Publicado el 07-10-2012
Si no le Gustan
los Candidatos
Presidenciales…
Al acercarse las importantísimas elecciones generales del 6 de noviembre en los Estados Unidos de América cabe hacer algunos comentarios sobre la abstención electoral del público en general y de los votantes de origen hispano en particular.
Se ha dicho que en estos momentos hay doce millones de votantes hispanos inscritos en los dos partidos tradicionales o como independientes. Sin embargo, se espera que sólo la mitad de ellos vayan a las urnas a depositar su voto en noviembre. Y esto es un serio error. Hay quienes dicen que uno de los motivos pudiera ser que no les gusta ninguno de los dos candidatos presidenciales, es decir, el Presidente Barack Obama o el Republicano Mitt Romney.
Aunque a un votante no le guste un candidato presidencial, hay que recordar que esas elecciones de noviembre no sólo son presidenciales. También se discutirán cargos de representantes y senadores federales que son casi tan importantes como el de presidente. Un votante al que no le gusten los candidatos presidenciales puede, de todos modos, votar por los representantes y senadores que en definitiva son los que redactan las leyes que el presidente firma o veta.

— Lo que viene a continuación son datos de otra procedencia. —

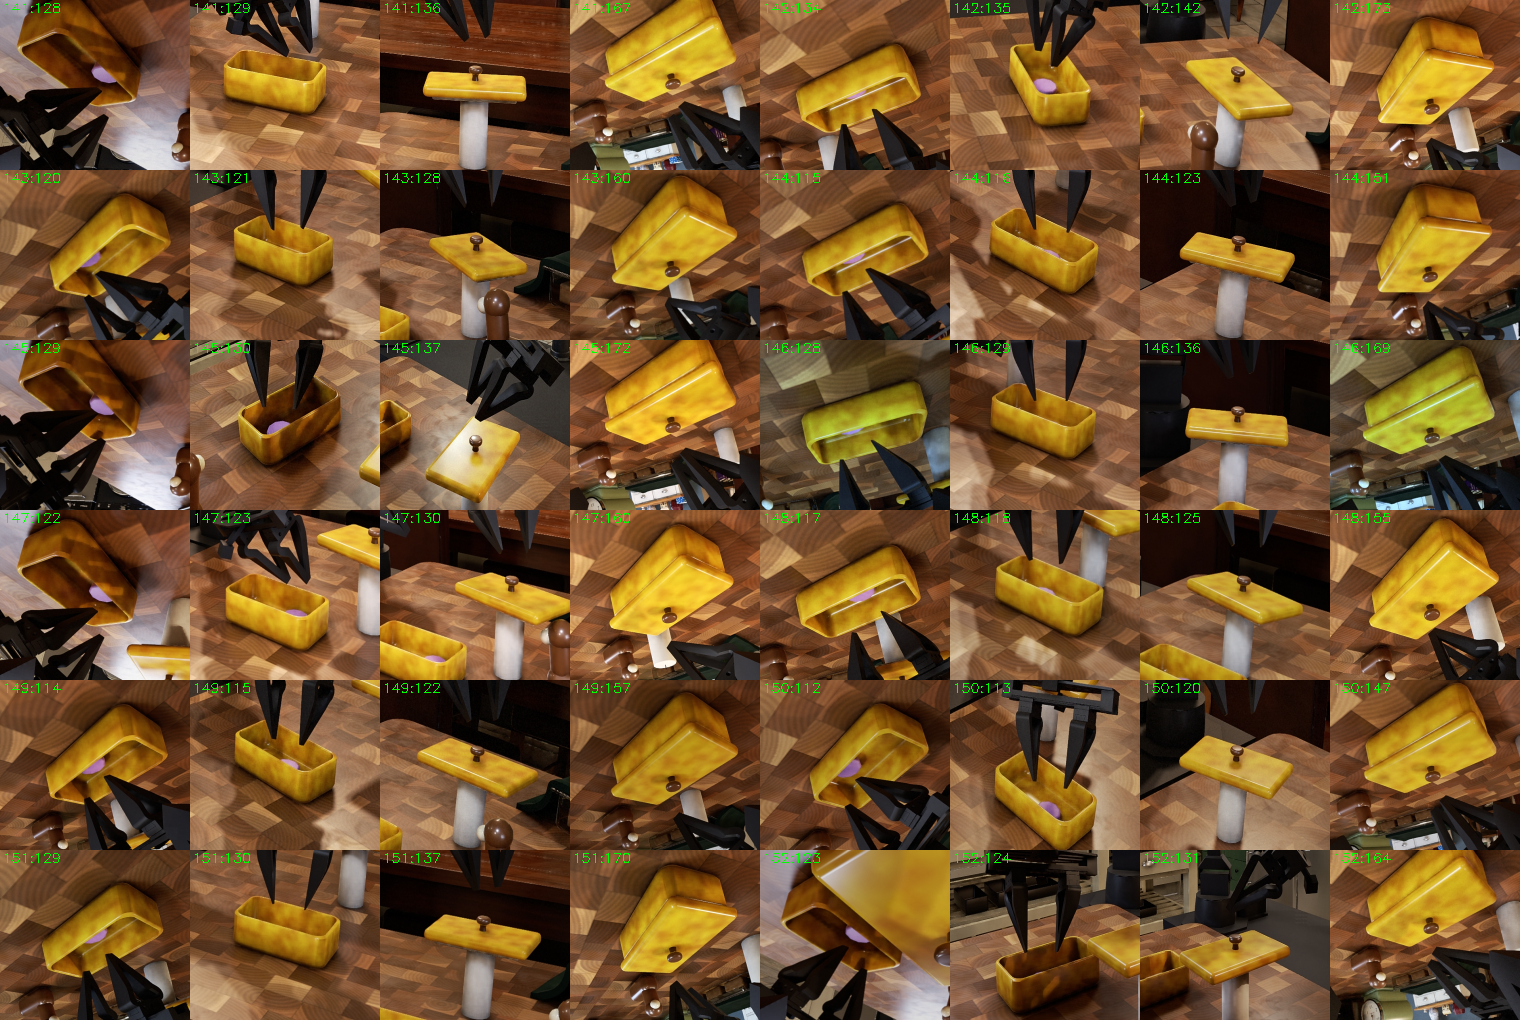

En la actualidad, la Cámara de Representantes está controlada por el Partido Republicano y el Senado por el Demócrata. Los Republicanos necesitan mantener su control en la Cámara y aumentar su número de senadores para controlar el Senado. Lo mismo quieren hacer, por su parte, los Demócratas, pero a la inversa. Un presidente con un Congreso controlado por un partido distinto al de él enfrentará una situación muy difícil a menos que, pensando en los altos intereses de la nación, llegue a acuerdos bipartidistas.
Por todo esto es tan importante que todos los votantes vayan a las urnas el 6 de noviembre. Si no les gustan los candidatos presidenciales, que voten por los candidatos al Congreso, pero que en alguna forma voten. En una democracia el voto es la oportunidad que tienen los ciudadanos de participar en el gobierno. A menos que sea por un motivo muy poderoso, como un accidente o una enfermedad, nadie debe abstenerse de votar ese día. Lo que está en juego es el futuro de la nación y, por ende, el futuro de todos los que aquí viven. En muchos aspectos, también el futuro del mundo libre.
Los doce millones de votantes de origen hispano deben dar un ejemplo de cultura política en las próximas elecciones generales para poder, con su voto, participar en el futuro gobierno.